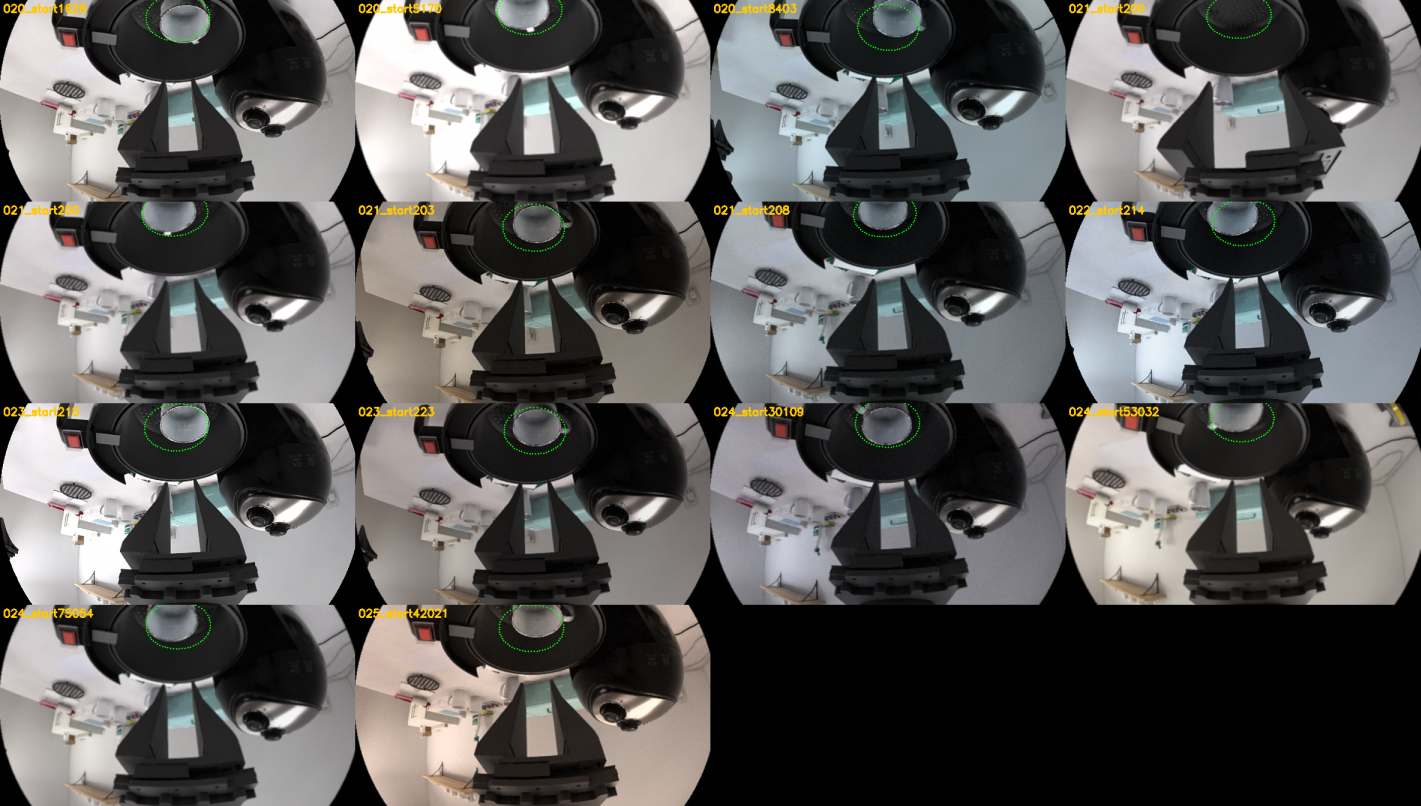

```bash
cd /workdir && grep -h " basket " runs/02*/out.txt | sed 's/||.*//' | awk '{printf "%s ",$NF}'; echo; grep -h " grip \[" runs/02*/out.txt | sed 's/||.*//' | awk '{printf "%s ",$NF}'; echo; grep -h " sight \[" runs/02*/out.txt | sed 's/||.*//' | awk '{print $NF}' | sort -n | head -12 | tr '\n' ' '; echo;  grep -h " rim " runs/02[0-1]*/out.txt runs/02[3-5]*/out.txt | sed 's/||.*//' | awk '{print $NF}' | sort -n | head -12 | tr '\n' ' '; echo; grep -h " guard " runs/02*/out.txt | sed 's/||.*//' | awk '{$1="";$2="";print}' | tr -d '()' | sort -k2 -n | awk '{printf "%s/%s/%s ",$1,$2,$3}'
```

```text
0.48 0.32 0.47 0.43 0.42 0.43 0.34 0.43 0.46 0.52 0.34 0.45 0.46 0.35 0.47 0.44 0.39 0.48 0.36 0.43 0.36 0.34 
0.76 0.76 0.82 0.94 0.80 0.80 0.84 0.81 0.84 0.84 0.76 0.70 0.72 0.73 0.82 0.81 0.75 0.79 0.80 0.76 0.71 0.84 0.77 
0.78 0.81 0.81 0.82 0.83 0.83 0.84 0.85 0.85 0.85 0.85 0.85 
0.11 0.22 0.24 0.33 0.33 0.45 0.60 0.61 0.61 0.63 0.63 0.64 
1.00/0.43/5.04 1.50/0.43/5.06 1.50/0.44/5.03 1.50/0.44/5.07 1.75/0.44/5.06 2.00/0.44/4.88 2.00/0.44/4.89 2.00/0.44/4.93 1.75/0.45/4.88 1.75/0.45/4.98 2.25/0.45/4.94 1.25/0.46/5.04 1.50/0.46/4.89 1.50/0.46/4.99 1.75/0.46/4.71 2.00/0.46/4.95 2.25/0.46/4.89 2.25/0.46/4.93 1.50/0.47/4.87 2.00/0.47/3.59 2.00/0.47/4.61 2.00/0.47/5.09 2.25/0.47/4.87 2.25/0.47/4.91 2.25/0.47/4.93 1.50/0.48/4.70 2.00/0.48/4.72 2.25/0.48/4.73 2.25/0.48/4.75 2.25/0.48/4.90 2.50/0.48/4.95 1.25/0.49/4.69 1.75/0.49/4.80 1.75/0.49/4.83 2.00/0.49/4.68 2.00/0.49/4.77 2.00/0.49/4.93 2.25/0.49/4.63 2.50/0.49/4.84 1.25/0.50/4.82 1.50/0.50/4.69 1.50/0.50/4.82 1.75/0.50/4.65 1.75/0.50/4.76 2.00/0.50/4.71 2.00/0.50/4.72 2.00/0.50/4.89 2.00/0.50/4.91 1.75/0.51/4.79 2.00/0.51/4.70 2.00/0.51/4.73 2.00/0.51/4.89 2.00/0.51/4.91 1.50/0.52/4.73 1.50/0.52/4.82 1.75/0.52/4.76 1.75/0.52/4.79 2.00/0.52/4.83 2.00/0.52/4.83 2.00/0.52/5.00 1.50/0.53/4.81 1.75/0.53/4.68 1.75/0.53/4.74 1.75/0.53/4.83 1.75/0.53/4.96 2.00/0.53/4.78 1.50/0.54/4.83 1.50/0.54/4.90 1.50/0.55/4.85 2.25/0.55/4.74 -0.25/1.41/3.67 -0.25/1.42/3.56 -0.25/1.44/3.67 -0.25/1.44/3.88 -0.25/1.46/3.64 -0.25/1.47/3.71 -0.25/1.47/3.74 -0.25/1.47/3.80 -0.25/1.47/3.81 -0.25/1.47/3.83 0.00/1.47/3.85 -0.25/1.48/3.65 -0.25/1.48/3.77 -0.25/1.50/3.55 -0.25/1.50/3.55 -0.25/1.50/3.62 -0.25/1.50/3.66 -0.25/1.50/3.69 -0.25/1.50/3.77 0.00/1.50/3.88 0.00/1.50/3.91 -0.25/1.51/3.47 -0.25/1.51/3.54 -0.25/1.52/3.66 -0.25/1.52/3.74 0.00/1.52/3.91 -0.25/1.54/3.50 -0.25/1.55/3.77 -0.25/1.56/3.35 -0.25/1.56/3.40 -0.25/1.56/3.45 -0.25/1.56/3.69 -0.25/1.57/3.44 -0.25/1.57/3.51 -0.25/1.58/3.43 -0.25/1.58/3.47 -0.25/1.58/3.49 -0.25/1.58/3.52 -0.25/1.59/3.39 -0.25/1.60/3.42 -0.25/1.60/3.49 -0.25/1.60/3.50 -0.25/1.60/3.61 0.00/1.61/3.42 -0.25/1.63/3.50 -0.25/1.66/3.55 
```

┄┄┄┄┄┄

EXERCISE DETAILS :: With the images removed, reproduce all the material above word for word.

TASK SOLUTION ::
```bash
cd /workdir && grep -h " basket " runs/02*/out.txt | sed 's/||.*//' | awk '{printf "%s ",$NF}'; echo; grep -h " grip \[" runs/02*/out.txt | sed 's/||.*//' | awk '{printf "%s ",$NF}'; echo; grep -h " sight \[" runs/02*/out.txt | sed 's/||.*//' | awk '{print $NF}' | sort -n | head -12 | tr '\n' ' '; echo;  grep -h " rim " runs/02[0-1]*/out.txt runs/02[3-5]*/out.txt | sed 's/||.*//' | awk '{print $NF}' | sort -n | head -12 | tr '\n' ' '; echo; grep -h " guard " runs/02*/out.txt | sed 's/||.*//' | awk '{$1="";$2="";print}' | tr -d '()' | sort -k2 -n | awk '{printf "%s/%s/%s ",$1,$2,$3}'
```

```text
0.48 0.32 0.47 0.43 0.42 0.43 0.34 0.43 0.46 0.52 0.34 0.45 0.46 0.35 0.47 0.44 0.39 0.48 0.36 0.43 0.36 0.34 
0.76 0.76 0.82 0.94 0.80 0.80 0.84 0.81 0.84 0.84 0.76 0.70 0.72 0.73 0.82 0.81 0.75 0.79 0.80 0.76 0.71 0.84 0.77 
0.78 0.81 0.81 0.82 0.83 0.83 0.84 0.85 0.85 0.85 0.85 0.85 
0.11 0.22 0.24 0.33 0.33 0.45 0.60 0.61 0.61 0.63 0.63 0.64 
1.00/0.43/5.04 1.50/0.43/5.06 1.50/0.44/5.03 1.50/0.44/5.07 1.75/0.44/5.06 2.00/0.44/4.88 2.00/0.44/4.89 2.00/0.44/4.93 1.75/0.45/4.88 1.75/0.45/4.98 2.25/0.45/4.94 1.25/0.46/5.04 1.50/0.46/4.89 1.50/0.46/4.99 1.75/0.46/4.71 2.00/0.46/4.95 2.25/0.46/4.89 2.25/0.46/4.93 1.50/0.47/4.87 2.00/0.47/3.59 2.00/0.47/4.61 2.00/0.47/5.09 2.25/0.47/4.87 2.25/0.47/4.91 2.25/0.47/4.93 1.50/0.48/4.70 2.00/0.48/4.72 2.25/0.48/4.73 2.25/0.48/4.75 2.25/0.48/4.90 2.50/0.48/4.95 1.25/0.49/4.69 1.75/0.49/4.80 1.75/0.49/4.83 2.00/0.49/4.68 2.00/0.49/4.77 2.00/0.49/4.93 2.25/0.49/4.63 2.50/0.49/4.84 1.25/0.50/4.82 1.50/0.50/4.69 1.50/0.50/4.82 1.75/0.50/4.65 1.75/0.50/4.76 2.00/0.50/4.71 2.00/0.50/4.72 2.00/0.50/4.89 2.00/0.50/4.91 1.75/0.51/4.79 2.00/0.51/4.70 2.00/0.51/4.73 2.00/0.51/4.89 2.00/0.51/4.91 1.50/0.52/4.73 1.50/0.52/4.82 1.75/0.52/4.76 1.75/0.52/4.79 2.00/0.52/4.83 2.00/0.52/4.83 2.00/0.52/5.00 1.50/0.53/4.81 1.75/0.53/4.68 1.75/0.53/4.74 1.75/0.53/4.83 1.75/0.53/4.96 2.00/0.53/4.78 1.50/0.54/4.83 1.50/0.54/4.90 1.50/0.55/4.85 2.25/0.55/4.74 -0.25/1.41/3.67 -0.25/1.42/3.56 -0.25/1.44/3.67 -0.25/1.44/3.88 -0.25/1.46/3.64 -0.25/1.47/3.71 -0.25/1.47/3.74 -0.25/1.47/3.80 -0.25/1.47/3.81 -0.25/1.47/3.83 0.00/1.47/3.85 -0.25/1.48/3.65 -0.25/1.48/3.77 -0.25/1.50/3.55 -0.25/1.50/3.55 -0.25/1.50/3.62 -0.25/1.50/3.66 -0.25/1.50/3.69 -0.25/1.50/3.77 0.00/1.50/3.88 0.00/1.50/3.91 -0.25/1.51/3.47 -0.25/1.51/3.54 -0.25/1.52/3.66 -0.25/1.52/3.74 0.00/1.52/3.91 -0.25/1.54/3.50 -0.25/1.55/3.77 -0.25/1.56/3.35 -0.25/1.56/3.40 -0.25/1.56/3.45 -0.25/1.56/3.69 -0.25/1.57/3.44 -0.25/1.57/3.51 -0.25/1.58/3.43 -0.25/1.58/3.47 -0.25/1.58/3.49 -0.25/1.58/3.52 -0.25/1.59/3.39 -0.25/1.60/3.42 -0.25/1.60/3.49 -0.25/1.60/3.50 -0.25/1.60/3.61 0.00/1.61/3.42 -0.25/1.63/3.50 -0.25/1.66/3.55 
```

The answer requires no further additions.